Sin embargo, la mayor carrera de Marcela Gómez la hizo contra su propio reloj. Dejó el atletismo en el colegio con 16 años. Ahora tiene 36. En este lapso de tiempo, pasó una década sin ponerse unas zapatillas para correr de manera seria. Y está ahora en los Juegos.

"El objetivo ahora es ir a Tokio, no a sacarme una foto y decir que fui a unos Juegos Olímpicos. Yo quiero ir a Tokio y, si es posible, mejorar mi marca o hacer una colocación histórica para mi país. No ir para decir 'soy atleta Olímpica'. Quiero llegar allá y dar mi mejor. Trabajar al 150 por cien para llegar allá y hacer una buena presentación y dejar bien representado mi país es lo que más quiero", sentencia.

Pero, ¿qué habría pasado si Marcela Gómez nunca hubiese parado?
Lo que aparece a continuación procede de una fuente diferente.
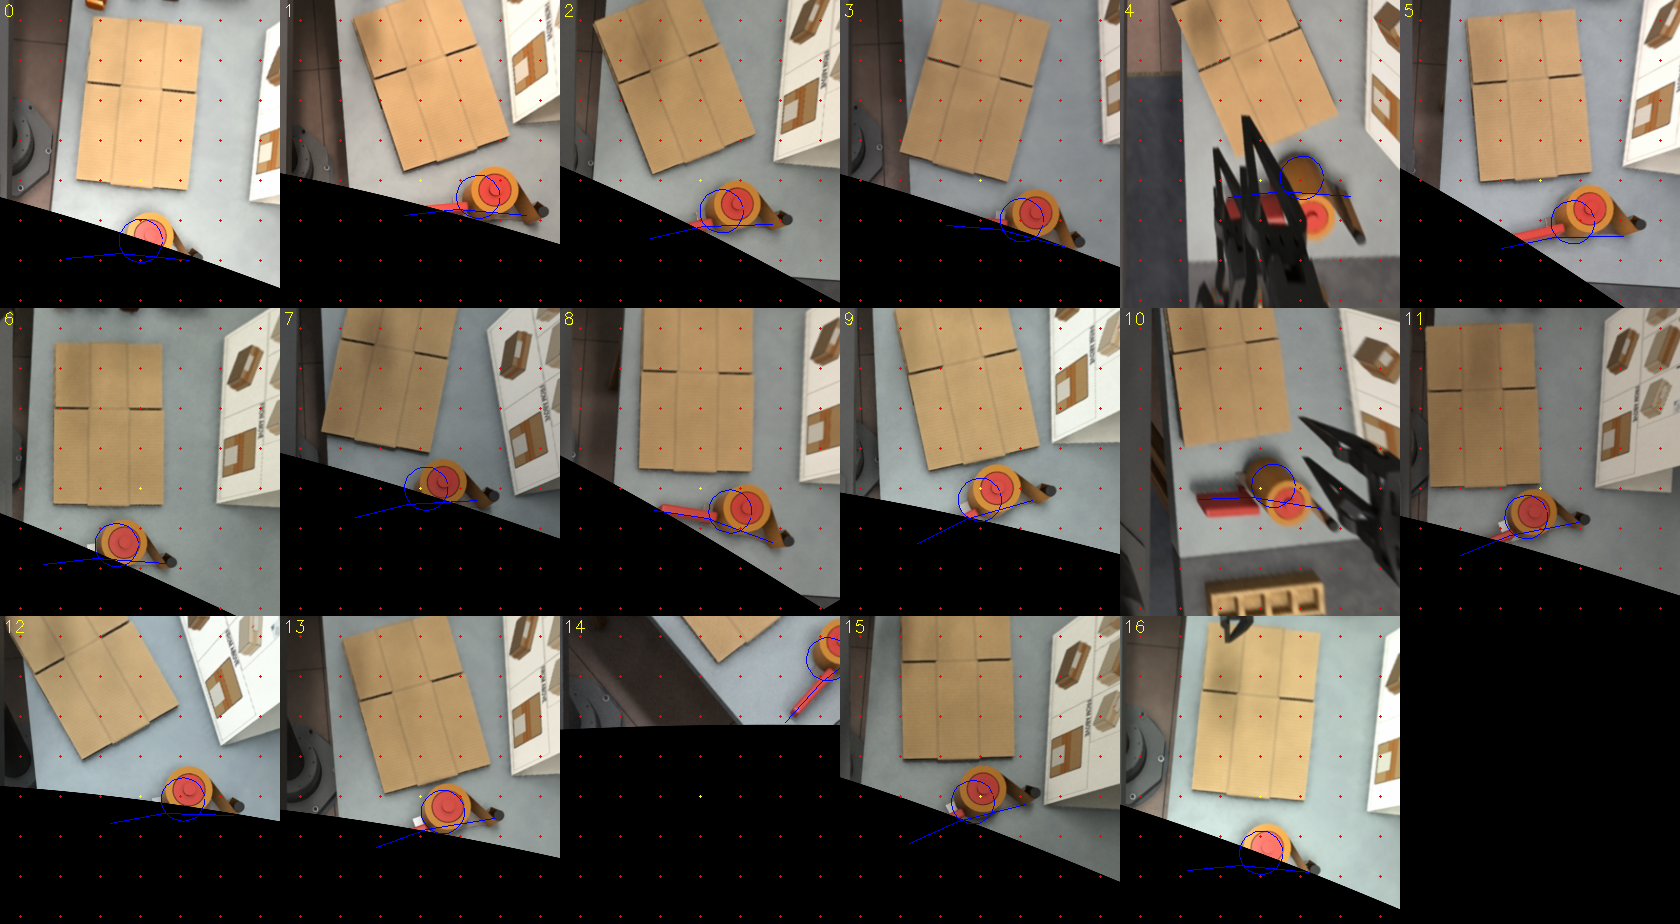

"Eso siempre pasa por la cabeza, qué hubiera pasado si después de mis 16 años, cuando terminó la edad escolar, alguien me hubiese dicho 'mira, te damos una beca para que sigas estudiando y entrenando', o hubiese encontrado un entrenador con ese ojo clínico que te diga tienes talento. Tal vez hoy yo hubiese tenido, no sé, tres Olimpiadas en las piernas o tal vez no, es algo que nunca vamos a saber. Si sé que tal vez hubiese hecho muchas más cosas por el deporte. Fue bastante tiempo perdido, fueron más de diez años en los que no me dediqué nada al deporte. Y cuando comencé era bien de grande y tal vez hubiese conseguido grandes resultados. O tal vez no. Nunca lo vamos a ver", recalca.

Sea como fuere, dos décadas después de dejar el deporte, Marcela Gómez le ha ganado tiempo al reloj. A los diez años sin atletismo. Al récord argentino. A esa marca mínima que no ha sido un obstáculo suficiente para que ella esté en Tokio. Y, por fin, vivirá aquello que no era tan ilusioro como creía.